Enneagram Type Three (the Achiever)
Enneagram Type Six (the Loyalist)
What Each Type Brings to the Relationship
Surprisingly, this is not a common pairing, although these two types can work very well as a team. On the positive side, Threes bring hard work, optimism, energy, a desire to communicate to and connect with people, and a feeling of unlimited potential both personally and in the relationship itself. Threes can bring an enormous sense of self-confidence and the hope of success that is assured—that this relationship is a winning team or that this couple is the best ever! Common goals bring them together—they are both practical and want to achieve tangible things in the world. Sixes bring grounding, industrious hard work, perseverance in difficult times and personal loyalty to the Three. Sixes provide warmth, support, and a great deal of practical good sense. Sixes can also bring a compassion for the downtrodden or the less fortunate in life. Threes can pick up on this compassionate quality in Sixes and learn to open their own hearts more deeply to the underprivileged and the unfortunate.
Both believe in applying elbow grease toward goals, whether toward financial security or developing personal talents. In short, they are both doers. They foster equality and mutual respect for the different talents each brings and the shared interests they invest in. Threes help bolster the Six’s confidence and develop their self-esteem. Sixes offer support to Threes without Threes feeling smothered. Sixes also help Threes to become part of something bigger than themselves-a church, a service organization, a political or spiritual group. Both become stronger individually and as a team by “finding themselves” through service and humble hard work. Respect for each other can grow as each continues to discover the other’s good qualities. This can be a very enduring and successful couple as long as heart-centered values and deeper principles keeps them both grounded.
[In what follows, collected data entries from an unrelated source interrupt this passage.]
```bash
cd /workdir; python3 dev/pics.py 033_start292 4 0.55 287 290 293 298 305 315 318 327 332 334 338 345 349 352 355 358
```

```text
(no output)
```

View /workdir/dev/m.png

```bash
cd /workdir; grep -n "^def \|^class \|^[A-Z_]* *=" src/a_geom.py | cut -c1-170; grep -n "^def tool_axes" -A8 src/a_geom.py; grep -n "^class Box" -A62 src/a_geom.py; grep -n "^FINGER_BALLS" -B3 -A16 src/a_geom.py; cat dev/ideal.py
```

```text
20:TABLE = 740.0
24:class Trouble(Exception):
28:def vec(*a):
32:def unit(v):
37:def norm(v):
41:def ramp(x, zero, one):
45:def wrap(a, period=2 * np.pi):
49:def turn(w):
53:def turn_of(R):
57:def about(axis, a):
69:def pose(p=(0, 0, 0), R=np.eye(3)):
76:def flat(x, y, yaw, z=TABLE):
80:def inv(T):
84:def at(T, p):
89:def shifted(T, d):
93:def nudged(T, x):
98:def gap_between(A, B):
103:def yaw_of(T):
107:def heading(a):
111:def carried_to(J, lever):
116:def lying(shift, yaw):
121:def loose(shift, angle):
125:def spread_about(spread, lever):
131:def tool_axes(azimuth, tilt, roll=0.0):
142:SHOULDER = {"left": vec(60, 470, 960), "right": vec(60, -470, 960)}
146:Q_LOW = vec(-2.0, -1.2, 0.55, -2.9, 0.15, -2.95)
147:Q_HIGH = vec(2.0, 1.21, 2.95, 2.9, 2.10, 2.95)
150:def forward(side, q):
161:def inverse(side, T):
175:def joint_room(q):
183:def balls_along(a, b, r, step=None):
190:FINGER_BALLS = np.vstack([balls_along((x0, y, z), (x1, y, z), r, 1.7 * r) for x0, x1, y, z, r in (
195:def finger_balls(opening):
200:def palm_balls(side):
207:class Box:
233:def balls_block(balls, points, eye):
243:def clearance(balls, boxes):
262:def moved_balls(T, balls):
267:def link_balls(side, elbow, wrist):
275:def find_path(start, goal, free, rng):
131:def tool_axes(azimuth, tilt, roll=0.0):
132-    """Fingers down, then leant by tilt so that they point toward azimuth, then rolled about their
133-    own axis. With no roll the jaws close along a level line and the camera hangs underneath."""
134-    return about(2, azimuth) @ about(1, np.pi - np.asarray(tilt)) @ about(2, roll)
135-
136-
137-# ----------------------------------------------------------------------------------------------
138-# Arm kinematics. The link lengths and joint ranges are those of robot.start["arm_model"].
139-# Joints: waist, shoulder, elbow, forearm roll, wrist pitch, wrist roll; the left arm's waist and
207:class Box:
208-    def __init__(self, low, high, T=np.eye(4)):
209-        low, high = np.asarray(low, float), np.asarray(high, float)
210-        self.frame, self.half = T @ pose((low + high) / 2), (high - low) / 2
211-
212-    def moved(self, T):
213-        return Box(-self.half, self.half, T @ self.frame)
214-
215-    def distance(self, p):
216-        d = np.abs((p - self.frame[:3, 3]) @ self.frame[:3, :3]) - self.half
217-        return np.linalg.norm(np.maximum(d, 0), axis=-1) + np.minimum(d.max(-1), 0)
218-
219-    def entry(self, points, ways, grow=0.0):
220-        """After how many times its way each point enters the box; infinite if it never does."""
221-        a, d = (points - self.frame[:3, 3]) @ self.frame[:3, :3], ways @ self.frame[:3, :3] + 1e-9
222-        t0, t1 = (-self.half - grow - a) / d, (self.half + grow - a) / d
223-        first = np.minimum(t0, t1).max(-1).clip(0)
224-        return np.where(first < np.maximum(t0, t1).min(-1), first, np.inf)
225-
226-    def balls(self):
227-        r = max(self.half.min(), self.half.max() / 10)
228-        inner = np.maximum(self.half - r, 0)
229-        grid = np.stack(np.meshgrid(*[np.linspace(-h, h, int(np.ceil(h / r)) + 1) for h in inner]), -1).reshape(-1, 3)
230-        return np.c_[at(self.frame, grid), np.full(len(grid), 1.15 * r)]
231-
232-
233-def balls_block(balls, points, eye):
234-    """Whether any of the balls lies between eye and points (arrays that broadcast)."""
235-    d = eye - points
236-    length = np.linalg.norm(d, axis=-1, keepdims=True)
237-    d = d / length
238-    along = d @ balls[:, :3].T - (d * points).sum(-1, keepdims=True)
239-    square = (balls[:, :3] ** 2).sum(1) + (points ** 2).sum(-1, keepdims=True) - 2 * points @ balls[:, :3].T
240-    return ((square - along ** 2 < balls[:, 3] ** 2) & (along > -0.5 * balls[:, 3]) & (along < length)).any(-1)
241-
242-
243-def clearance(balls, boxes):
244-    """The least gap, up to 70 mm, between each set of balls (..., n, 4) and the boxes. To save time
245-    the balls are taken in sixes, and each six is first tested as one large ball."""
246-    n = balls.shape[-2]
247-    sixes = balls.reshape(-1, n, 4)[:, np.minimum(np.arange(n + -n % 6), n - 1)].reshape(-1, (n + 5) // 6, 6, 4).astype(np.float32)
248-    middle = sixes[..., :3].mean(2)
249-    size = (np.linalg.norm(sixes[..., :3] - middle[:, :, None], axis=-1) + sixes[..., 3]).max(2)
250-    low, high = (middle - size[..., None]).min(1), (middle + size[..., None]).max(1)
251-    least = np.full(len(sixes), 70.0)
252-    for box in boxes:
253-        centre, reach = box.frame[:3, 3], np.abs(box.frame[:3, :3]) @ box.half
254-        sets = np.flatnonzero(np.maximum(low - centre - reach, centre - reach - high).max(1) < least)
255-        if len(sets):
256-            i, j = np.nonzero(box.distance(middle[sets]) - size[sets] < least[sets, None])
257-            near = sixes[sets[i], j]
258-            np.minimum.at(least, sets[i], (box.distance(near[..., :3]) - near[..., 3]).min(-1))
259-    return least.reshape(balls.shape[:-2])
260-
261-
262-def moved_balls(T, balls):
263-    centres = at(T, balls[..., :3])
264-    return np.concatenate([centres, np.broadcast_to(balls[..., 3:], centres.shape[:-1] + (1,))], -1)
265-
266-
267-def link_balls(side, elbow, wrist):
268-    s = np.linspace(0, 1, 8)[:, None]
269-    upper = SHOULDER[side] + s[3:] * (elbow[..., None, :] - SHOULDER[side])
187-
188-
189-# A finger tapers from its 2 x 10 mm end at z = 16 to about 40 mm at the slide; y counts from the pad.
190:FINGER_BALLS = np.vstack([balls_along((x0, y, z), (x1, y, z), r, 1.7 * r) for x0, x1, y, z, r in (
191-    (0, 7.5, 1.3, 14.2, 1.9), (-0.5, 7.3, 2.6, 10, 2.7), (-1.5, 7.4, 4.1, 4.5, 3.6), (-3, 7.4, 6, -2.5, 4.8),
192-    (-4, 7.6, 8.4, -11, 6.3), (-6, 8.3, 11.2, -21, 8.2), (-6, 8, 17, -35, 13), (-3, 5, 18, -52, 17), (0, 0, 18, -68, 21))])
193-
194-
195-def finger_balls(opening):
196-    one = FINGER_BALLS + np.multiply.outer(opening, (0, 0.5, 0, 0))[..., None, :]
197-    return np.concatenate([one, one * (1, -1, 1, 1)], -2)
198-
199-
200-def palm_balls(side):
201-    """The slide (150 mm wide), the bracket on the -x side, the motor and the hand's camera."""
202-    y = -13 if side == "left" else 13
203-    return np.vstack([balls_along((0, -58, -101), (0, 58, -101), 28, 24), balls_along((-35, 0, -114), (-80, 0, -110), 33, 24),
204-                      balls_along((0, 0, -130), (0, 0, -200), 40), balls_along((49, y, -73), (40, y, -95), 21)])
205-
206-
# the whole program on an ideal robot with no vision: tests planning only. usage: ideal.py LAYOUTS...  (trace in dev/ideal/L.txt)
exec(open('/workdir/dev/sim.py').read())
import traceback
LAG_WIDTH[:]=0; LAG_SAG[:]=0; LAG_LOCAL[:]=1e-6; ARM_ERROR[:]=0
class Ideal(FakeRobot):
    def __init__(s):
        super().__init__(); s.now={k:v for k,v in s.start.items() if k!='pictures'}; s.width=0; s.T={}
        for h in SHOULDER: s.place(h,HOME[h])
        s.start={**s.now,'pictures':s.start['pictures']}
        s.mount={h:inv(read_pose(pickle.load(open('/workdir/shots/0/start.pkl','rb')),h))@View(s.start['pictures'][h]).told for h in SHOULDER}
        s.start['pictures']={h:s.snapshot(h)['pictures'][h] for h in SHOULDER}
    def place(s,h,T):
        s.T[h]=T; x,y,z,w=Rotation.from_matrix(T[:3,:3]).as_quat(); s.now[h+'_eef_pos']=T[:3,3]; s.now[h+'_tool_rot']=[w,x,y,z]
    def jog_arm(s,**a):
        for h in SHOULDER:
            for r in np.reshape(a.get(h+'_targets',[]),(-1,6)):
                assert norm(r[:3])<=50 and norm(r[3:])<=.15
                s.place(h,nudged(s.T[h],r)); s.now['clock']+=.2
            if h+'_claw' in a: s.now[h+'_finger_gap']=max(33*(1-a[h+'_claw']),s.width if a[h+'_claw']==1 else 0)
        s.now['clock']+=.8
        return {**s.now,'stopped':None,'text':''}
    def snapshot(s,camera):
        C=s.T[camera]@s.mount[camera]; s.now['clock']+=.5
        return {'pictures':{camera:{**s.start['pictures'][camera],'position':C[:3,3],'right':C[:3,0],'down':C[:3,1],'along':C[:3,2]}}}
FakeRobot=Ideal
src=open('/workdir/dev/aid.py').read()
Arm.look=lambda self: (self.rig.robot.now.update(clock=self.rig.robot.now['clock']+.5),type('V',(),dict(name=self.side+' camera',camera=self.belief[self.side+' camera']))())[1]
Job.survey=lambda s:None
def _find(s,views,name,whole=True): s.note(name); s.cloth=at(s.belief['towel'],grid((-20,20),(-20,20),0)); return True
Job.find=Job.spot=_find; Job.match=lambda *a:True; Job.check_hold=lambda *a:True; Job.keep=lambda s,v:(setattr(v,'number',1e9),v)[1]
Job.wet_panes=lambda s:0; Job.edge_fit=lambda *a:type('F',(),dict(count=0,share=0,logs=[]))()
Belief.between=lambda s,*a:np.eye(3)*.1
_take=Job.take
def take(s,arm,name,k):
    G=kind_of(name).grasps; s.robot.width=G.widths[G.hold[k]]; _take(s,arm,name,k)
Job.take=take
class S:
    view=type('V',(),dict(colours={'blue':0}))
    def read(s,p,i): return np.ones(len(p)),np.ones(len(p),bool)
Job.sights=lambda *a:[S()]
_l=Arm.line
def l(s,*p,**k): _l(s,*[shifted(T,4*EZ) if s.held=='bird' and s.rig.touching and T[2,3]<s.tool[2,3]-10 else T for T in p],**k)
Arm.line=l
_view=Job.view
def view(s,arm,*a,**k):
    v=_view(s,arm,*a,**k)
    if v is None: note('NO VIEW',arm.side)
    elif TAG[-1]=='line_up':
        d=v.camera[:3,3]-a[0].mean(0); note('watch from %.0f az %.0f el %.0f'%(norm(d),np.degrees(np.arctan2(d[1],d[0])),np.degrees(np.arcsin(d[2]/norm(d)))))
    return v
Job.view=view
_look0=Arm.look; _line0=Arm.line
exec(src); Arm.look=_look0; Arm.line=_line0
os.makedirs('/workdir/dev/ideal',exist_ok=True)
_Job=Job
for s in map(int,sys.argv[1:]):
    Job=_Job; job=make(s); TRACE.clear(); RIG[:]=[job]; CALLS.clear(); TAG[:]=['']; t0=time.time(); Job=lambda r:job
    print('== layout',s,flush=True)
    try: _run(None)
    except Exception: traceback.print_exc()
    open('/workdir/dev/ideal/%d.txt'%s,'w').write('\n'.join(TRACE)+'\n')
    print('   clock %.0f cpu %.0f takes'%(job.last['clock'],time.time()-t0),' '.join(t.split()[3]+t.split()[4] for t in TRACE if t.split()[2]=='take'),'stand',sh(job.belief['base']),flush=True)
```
Potential Trouble Spots or Issues
Ultimately, each has what the other needs, but unless their relationship is healthy and well stabilized, they can tend to bring out the worst characteristics in themselves and in each other. These two types have similar negative qualities in common: both can be competitive and become workaholics, both are looking externally for reassurance to make up for secret inferiority feelings and insecurity, both want to be socially accepted. Both can be conformists of various kinds, doing what is expected of them, and both avoid looking at their deeper feelings or discussing their emotions. Both Sixes and Threes have feelings, but they tend to put them aside in order to get the job done whatever it is. Their different coping styles can get on each other’s nerves by reminding them of their own weak spots. Threes seem to be inflated and grandiose to Sixes; Sixes seem to be nervous and reactive loose cannons to Threes. Sixes err on the side of caution, Threes on the side of too much ambition.
At their worst, both can become dishonest, evasive, and covert about their own actions and feelings. They can deteriorate into a relationship of robotic functioning in which real feelings are not discussed and both develop social lives away from the other. Threes will try to keep up appearances and are often embarrassed by Sixes (intentionally or inadvertently) revealing that the pair is in trouble. Eventually, there is a quiet, deadening down of any real enthusiasm or interest from both in the other. Instead of healthy skepticism and questioning of the Six, or the playful teasing and challenging competitiveness of the Three, both sides present an increasingly bland mask of normalcy to themselves and to the world until something comes along to expose the situation.